Several women were busy on Thursday sanding two horses that had received a coat of prime in the paint area. Linda Chaffee was sanding the horse's tongue, while Helen Ronan, Christine Kasprzak and Kathy Kwiatkowski sanded the body and looked for rough patches.

"This is going to be part of Buffalo for a long time," said Michelle Schmitz, also of the Buffalo Snowbirds Decorative Painters. "There is going to be so many people who enjoy this for generations, so it's really exciting to be a part of that. And we all love to paint, so it's an awesome opportunity for all of us."

In the woodcarving area, a decorative horse that will eventually resume its place on the carousel's outside row was disassembled.

Jim Ronan, a volunteer, used a chisel to repair a damaged hoof.

"Bringing back something like this is fantastic," Ronan said.

Joanne Marasco and Bev O'Neill were busy sanding the horse's legs.

"After they've stripped it, there's always so much debris," Marasco said.

Volunteers from the Buffalo Snowbirds Decorative Painters sand down coats of primer. Click on the photo to view more images of the work on the carousel.
(Derek Gee/Buffalo News)

The menagerie has 26 original horses. Nearby, the lion and tiger, with their weight massed on top, were stored upside down to relieve pressure on their legs prior to being hand-stripped. A deer, in need of a missing rack to mount on its head, stood near them, while a giraffe leaned against the wall.

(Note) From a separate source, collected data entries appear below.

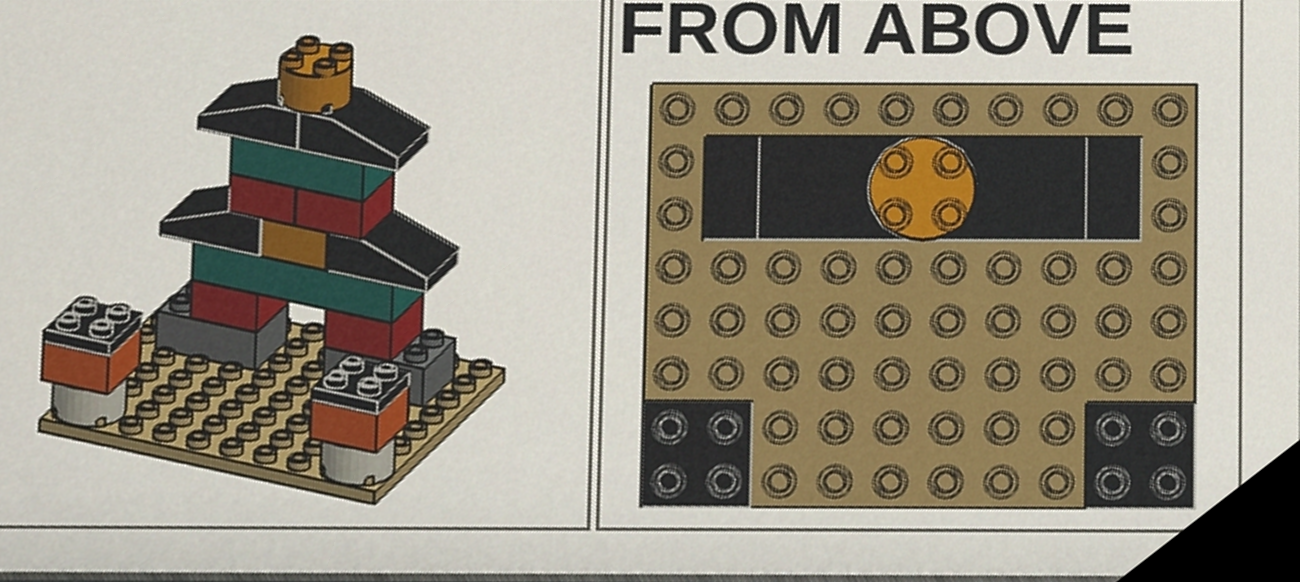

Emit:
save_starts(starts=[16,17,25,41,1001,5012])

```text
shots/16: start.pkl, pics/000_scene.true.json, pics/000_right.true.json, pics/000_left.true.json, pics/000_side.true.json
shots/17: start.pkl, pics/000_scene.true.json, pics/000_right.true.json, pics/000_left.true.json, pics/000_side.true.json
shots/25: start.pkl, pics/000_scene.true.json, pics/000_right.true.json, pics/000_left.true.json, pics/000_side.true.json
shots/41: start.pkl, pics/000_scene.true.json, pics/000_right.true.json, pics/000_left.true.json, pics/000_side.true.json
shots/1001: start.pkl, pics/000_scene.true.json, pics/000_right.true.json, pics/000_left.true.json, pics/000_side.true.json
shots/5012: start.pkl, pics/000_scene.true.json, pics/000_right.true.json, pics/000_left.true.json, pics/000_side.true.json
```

"How many places have a giraffe?" asked Stanczyk in wonderment. "He'll get his spots back, too."

A vintage sea dragon will also be taking the place of the handsomely carved lead horse, which will be put on permanent display.

"This is so wonderful," said Laurie Hauer-LaDuca, Buffalo Heritage Carousel's president and the person who located the 1924 carousel. "It couldn't be a better process to be a part of."

Seeing them back in North Tonawanda was a dream come true, she said.

"The level of detail in these pieces is really quite extraordinary," Hauer-LaDuca said. "Having looked at figures for over 30 years, the amount of detail and three-dimensional carving on these pieces compared to what you would see on a portable machine or early park machine is incredible. I have never seen carvings like this."

The machine, with its three rows of horses, will be only the 10th park-style carousel in operation in the nation. The rare deluxe model was made by the Herschell-Spillman Co., a pre-eminent carousel maker, or its successor, Spillman Engineering.

"To have a complete carousel from 1924 that we have the opportunity to restore is just not going to happen again," Stanczyk said. "There just aren't that many around to do it."